Vortex Core Excitations in Superconductors with Frustrated Antiferromagnetism

TL;DR

This paper investigates vortex core excitations in superconductors with frustrated antiferromagnetism, revealing a chiral d+id'-wave pairing state and low-lying quasiparticle bound states, contrasting with copper oxide superconductors.

Contribution

It introduces an effective model showing a chiral d+id'-wave pairing state in frustrated antiferromagnetic superconductors and analyzes vortex core electronic structure.

Findings

No local antiferromagnetism in vortex cores.

Presence of low-lying quasiparticle bound states.

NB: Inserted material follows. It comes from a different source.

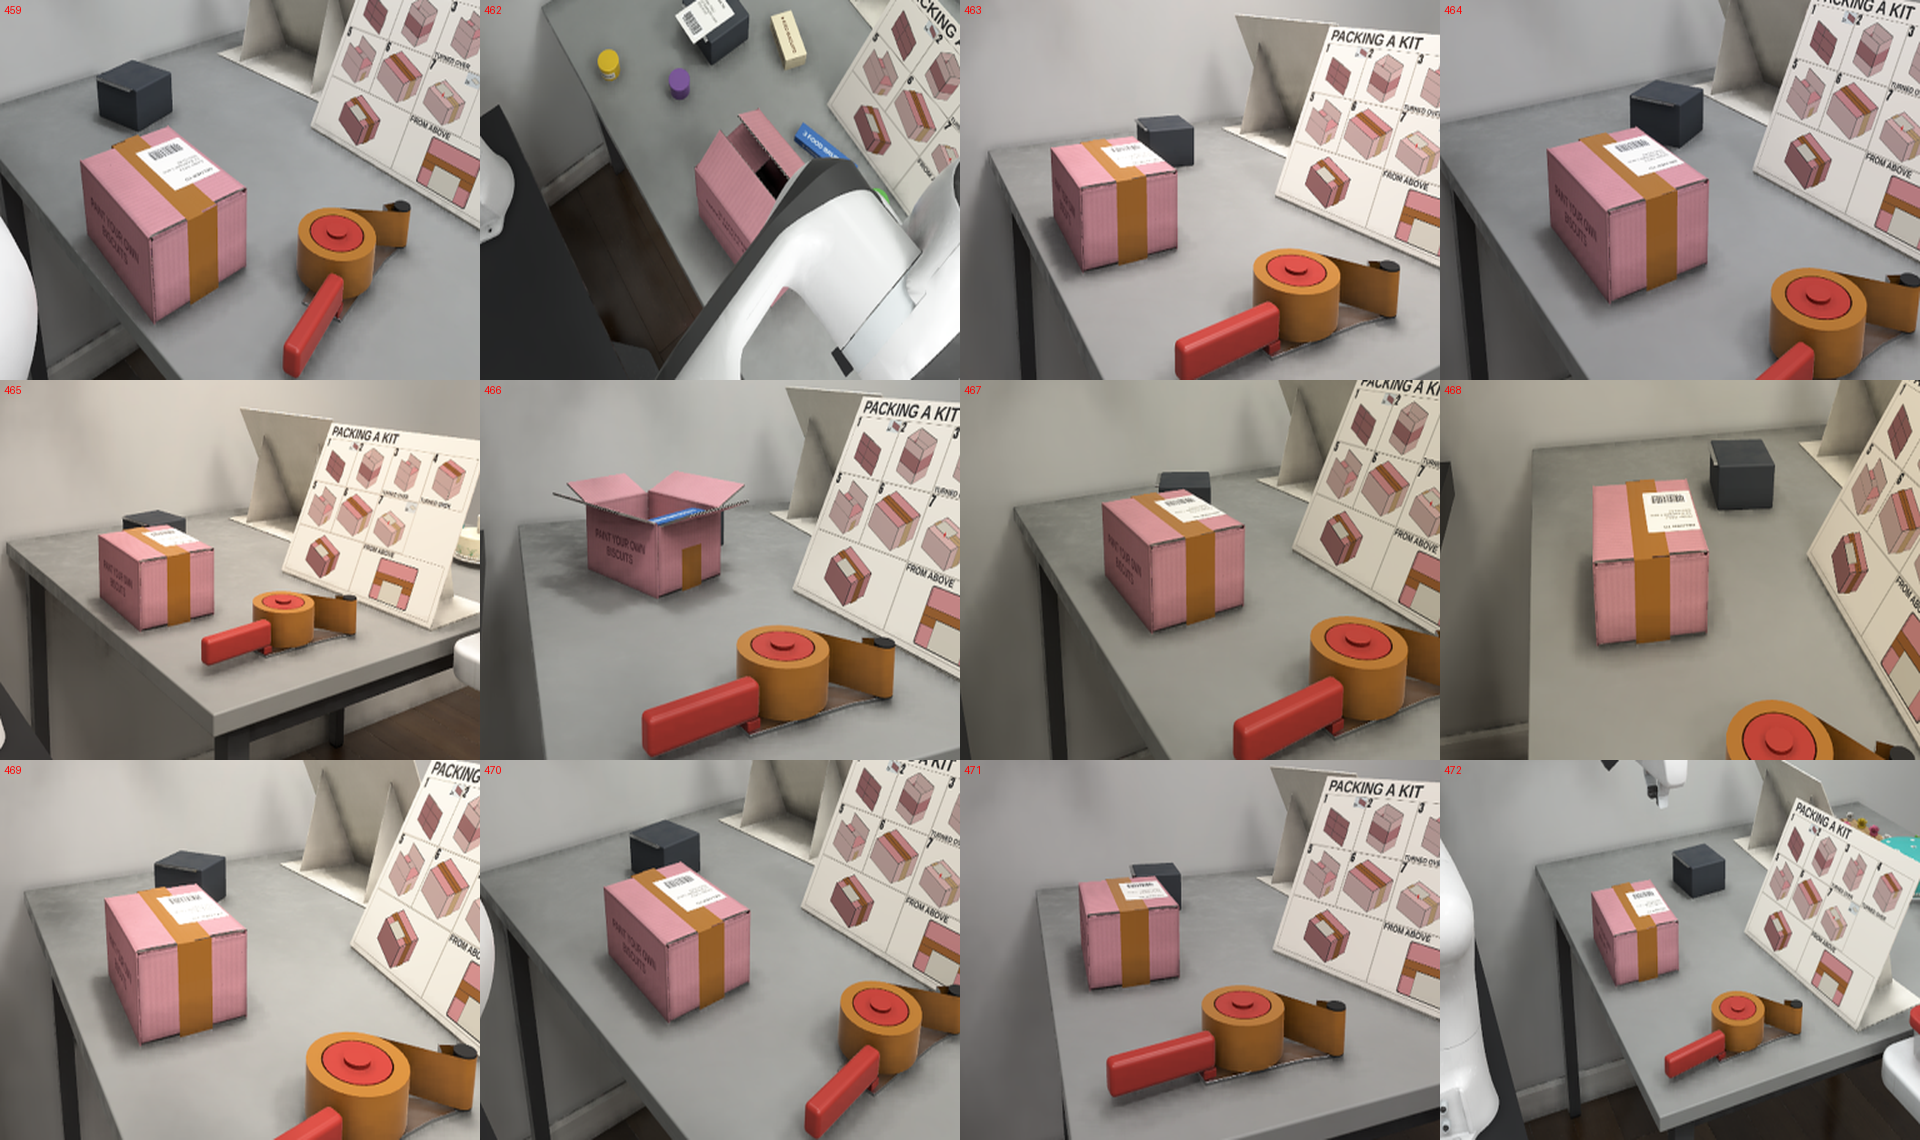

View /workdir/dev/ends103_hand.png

Chiral d+id'-wave pairing state prevails.

Abstract

Motivated by recent discovery of cobalt oxide and organic superconductors, we apply an effective model with strong antiferromagnetic and superconducting pairing interaction to a related lattice structure. It is found that the antiferromagnetism is highly frustrated and a broken-time-reversal-symmetry chiral $d+id^{\prime}$-wave pairing state prevails. In the mixed state, we have solved the local electronic structure near the vortex core and found no local induction of antiferromagnetism. This result is in striking contrast to the case of copper oxide superconductors. The calculated local density of states indicates the existence of low-lying quasiparticle bound states inside the vortex core, due to a fully gapped chiral pairing state. The prediction can be directly tested by scanning tunneling microscopy.